Nursing Considerations:
Watch for respiratory depression, hypotension, and hypertriglyceridemia.
Monitor blood pressure and triglycerides (hold for TG ≥ 500).
Replace tubing every 12 hours.
Dosing:
Start at 5 mcg/kg/min, titrate to effect at increments of 5 mcg/kg/min, up to 50-70 mcg/kg/min, reducing after effective sedation found. Lower doses may be required for elderly patients.
Dexmedetomidine (Precedex):
Class: Alpha-2 Agonist
Indications: Light sedation during ventilator weaning; maintains arousability without respiratory depression (can be used without mechanical ventilation).
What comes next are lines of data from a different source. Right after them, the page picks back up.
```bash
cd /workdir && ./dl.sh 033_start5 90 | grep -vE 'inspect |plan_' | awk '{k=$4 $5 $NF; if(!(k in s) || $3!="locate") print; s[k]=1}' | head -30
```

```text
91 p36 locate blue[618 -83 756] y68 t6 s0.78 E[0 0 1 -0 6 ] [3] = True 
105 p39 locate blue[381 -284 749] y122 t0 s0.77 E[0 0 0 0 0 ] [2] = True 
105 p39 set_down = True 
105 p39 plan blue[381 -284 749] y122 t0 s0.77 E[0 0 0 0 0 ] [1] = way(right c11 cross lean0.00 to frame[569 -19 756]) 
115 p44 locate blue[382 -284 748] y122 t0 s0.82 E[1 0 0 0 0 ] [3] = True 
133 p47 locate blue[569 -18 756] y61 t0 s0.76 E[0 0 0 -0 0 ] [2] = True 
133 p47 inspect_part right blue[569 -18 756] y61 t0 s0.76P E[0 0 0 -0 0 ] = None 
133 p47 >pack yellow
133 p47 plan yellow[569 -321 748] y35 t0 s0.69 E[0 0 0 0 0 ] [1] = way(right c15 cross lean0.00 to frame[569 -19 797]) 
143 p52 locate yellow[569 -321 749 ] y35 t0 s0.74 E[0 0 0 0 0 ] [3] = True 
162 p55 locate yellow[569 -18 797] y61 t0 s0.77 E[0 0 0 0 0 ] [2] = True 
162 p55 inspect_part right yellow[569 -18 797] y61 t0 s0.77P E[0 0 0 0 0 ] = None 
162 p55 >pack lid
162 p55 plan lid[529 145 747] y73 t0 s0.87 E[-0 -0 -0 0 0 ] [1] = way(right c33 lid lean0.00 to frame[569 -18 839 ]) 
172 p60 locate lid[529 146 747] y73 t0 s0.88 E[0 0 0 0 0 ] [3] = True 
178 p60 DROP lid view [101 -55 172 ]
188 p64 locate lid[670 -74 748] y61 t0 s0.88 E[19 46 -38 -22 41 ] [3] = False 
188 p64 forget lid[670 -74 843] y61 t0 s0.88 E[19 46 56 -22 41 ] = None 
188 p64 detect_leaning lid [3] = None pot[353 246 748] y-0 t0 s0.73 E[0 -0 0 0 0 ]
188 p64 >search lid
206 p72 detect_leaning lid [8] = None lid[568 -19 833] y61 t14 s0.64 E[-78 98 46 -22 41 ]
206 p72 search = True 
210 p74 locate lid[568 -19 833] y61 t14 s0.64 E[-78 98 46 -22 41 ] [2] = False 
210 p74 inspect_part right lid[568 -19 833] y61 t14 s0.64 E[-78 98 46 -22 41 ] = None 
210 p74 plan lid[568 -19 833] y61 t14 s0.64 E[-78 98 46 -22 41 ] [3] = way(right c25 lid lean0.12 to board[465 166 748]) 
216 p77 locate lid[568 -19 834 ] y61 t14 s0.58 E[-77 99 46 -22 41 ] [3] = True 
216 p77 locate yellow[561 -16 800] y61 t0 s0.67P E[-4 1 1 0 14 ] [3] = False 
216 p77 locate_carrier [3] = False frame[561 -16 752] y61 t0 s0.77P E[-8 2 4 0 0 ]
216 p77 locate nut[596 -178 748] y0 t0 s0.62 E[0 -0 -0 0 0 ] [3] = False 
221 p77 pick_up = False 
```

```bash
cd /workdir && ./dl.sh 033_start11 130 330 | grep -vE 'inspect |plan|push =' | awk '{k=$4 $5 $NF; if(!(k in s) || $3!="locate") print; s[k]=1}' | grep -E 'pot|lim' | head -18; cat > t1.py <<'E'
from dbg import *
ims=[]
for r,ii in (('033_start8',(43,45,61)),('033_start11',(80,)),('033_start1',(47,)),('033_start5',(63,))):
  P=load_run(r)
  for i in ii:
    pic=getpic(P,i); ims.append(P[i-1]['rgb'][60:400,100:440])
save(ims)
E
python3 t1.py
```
Nursing Considerations: Good for SBT, may induce hypotension and bradycardia.
Fentanyl:
Class: Opioid analgesic
Indication: For pain-driven agitation.
Midazolam:
Class: Benzodiazepine
Indication: For deep sedation when other agents are inadequate.
Nursing Considerations: Beware of drug accumulation in renal/hepatic pathologies.
MONITORING PATIENTS ON SEDATION
Maintain RASS (Richmond Agitation-Sedation Scale) goals as ordered, typically between 0 and -2 for intubated patients.
Document RASS scores every 1-2 hours.
PRONATION THERAPY
Utilized for moderate to severe ARDS:
Enhances oxygenation through various mechanisms:
Alleviates mechanical pressure from the heart and abdominal viscera on lungs.
Promotes even blood and air distribution within the lungs.
Aids in the mobilization and drainage of secretions.
Facilitates oxygenation of dorsal lung areas (potentially more surface area available).
Patients are typically pronated for 12 to 16 hours, entailing considerable effort but capable of reducing mortality and ventilatory duration.
WEANING FROM VENTILATOR
Conduct SAT/SBT (sedation vacations) usually during day shifts.
Evaluate SAT safety to discern if a mechanically ventilated patient is prime for potential sedation duration halting. Criteria for failure necessitating continuous sedation infusion includes:
Requirement for excessive sedatives hindering safety in a spontaneous awakening trial.